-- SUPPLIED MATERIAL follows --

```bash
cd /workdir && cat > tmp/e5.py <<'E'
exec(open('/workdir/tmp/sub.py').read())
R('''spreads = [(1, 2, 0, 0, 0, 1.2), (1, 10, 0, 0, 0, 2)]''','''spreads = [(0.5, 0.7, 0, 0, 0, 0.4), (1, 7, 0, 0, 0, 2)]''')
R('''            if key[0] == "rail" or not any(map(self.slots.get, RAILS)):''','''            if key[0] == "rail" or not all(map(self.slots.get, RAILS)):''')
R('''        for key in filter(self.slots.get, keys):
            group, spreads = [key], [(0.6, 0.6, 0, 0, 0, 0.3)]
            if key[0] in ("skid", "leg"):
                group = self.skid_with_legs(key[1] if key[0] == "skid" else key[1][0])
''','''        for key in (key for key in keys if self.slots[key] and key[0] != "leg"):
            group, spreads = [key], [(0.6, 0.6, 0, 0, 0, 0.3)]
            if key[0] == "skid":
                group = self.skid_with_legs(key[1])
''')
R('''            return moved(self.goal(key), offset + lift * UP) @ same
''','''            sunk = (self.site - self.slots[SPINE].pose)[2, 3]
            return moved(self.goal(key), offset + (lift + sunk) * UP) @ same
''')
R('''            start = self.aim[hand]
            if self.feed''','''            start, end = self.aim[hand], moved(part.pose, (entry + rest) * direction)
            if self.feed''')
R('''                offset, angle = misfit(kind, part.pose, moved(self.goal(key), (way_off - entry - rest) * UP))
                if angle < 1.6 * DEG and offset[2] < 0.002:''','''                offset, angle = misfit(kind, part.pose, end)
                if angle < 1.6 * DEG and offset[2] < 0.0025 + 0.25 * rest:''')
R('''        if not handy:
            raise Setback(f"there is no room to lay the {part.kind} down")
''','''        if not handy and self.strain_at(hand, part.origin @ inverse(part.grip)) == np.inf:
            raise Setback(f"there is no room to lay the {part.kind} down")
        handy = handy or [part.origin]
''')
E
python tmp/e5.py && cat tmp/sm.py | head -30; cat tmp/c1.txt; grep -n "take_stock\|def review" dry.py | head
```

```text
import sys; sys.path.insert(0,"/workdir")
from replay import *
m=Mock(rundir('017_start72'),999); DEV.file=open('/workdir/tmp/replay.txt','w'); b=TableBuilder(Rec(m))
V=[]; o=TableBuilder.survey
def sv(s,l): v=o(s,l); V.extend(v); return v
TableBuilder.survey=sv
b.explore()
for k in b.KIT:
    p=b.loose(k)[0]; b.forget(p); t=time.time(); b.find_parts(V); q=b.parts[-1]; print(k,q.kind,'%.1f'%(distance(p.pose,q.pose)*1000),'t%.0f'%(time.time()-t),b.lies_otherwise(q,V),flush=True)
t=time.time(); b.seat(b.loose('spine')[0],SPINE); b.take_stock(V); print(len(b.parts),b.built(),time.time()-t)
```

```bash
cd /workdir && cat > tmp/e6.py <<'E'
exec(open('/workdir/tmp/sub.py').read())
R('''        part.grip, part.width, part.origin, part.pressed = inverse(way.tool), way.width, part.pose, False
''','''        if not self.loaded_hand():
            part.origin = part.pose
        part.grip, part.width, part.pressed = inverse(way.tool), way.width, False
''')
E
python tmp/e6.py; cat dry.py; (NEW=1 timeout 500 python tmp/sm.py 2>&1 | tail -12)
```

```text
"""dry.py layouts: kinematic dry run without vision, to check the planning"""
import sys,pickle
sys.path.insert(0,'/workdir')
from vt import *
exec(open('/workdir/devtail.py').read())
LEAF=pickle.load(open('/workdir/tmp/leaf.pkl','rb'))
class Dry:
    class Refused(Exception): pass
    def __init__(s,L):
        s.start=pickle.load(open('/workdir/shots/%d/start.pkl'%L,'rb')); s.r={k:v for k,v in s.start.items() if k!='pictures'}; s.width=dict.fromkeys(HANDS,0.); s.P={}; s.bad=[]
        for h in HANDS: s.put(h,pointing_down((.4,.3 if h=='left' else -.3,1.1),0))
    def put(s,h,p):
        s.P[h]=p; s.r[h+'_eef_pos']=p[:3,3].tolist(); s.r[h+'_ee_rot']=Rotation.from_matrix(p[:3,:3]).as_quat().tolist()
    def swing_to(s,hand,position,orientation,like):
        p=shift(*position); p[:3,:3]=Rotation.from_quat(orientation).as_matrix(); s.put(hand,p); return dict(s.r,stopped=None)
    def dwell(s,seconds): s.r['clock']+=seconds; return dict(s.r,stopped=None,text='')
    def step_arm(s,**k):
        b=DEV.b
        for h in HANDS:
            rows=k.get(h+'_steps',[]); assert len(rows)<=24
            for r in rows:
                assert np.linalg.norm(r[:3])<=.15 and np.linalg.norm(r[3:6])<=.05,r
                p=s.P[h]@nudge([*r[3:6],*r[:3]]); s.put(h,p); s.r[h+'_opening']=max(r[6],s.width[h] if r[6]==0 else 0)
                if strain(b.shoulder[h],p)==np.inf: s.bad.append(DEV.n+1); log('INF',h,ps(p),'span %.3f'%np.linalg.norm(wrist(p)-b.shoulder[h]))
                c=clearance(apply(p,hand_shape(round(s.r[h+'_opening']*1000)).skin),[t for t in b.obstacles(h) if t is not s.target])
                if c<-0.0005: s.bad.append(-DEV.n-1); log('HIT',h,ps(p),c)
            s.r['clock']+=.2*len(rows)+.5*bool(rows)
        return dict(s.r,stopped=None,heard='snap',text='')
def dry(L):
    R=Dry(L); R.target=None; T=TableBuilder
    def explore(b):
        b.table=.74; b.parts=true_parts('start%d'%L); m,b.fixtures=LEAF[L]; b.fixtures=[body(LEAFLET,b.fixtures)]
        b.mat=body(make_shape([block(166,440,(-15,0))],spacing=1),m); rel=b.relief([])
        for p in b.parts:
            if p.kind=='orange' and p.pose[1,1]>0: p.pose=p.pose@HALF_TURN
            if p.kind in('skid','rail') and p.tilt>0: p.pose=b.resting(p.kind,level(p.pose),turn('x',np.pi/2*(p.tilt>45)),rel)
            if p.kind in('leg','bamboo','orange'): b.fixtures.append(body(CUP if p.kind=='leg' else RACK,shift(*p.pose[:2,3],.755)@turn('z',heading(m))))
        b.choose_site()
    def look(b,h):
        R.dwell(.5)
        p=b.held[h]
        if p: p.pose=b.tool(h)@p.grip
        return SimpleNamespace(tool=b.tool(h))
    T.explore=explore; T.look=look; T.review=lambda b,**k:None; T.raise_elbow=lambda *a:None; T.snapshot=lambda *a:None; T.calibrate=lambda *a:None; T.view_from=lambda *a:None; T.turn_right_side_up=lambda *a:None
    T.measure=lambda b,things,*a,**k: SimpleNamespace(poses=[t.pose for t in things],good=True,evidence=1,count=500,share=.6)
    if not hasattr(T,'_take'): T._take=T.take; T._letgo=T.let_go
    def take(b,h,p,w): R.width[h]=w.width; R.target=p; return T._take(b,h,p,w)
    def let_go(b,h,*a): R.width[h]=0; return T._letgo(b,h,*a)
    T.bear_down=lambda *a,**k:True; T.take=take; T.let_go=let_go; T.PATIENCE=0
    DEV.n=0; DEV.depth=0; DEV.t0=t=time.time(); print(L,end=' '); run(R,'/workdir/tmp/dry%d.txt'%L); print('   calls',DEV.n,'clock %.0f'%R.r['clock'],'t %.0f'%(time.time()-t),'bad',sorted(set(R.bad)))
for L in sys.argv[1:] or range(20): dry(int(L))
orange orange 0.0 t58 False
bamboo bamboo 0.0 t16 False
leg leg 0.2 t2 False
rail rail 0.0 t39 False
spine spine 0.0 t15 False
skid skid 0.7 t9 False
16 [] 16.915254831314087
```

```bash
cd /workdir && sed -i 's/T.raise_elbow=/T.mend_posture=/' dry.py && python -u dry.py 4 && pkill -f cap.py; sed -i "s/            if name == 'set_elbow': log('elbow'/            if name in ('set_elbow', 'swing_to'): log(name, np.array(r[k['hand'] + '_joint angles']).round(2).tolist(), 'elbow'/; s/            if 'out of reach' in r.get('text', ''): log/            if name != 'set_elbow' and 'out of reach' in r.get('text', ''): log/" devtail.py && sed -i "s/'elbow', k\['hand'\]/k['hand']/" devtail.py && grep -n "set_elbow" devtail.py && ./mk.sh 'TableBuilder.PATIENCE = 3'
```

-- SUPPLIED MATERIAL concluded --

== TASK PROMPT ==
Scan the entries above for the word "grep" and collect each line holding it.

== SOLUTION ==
python tmp/e5.py && cat tmp/sm.py | head -30; cat tmp/c1.txt; grep -n "take_stock\|def review" dry.py | head
cd /workdir && sed -i 's/T.raise_elbow=/T.mend_posture=/' dry.py && python -u dry.py 4 && pkill -f cap.py; sed -i "s/            if name == 'set_elbow': log('elbow'/            if name in ('set_elbow', 'swing_to'): log(name, np.array(r[k['hand'] + '_joint angles']).round(2).tolist(), 'elbow'/; s/            if 'out of reach' in r.get('text', ''): log/            if name != 'set_elbow' and 'out of reach' in r.get('text', ''): log/" devtail.py && sed -i "s/'elbow', k\['hand'\]/k['hand']/" devtail.py && grep -n "set_elbow" devtail.py && ./mk.sh 'TableBuilder.PATIENCE = 3'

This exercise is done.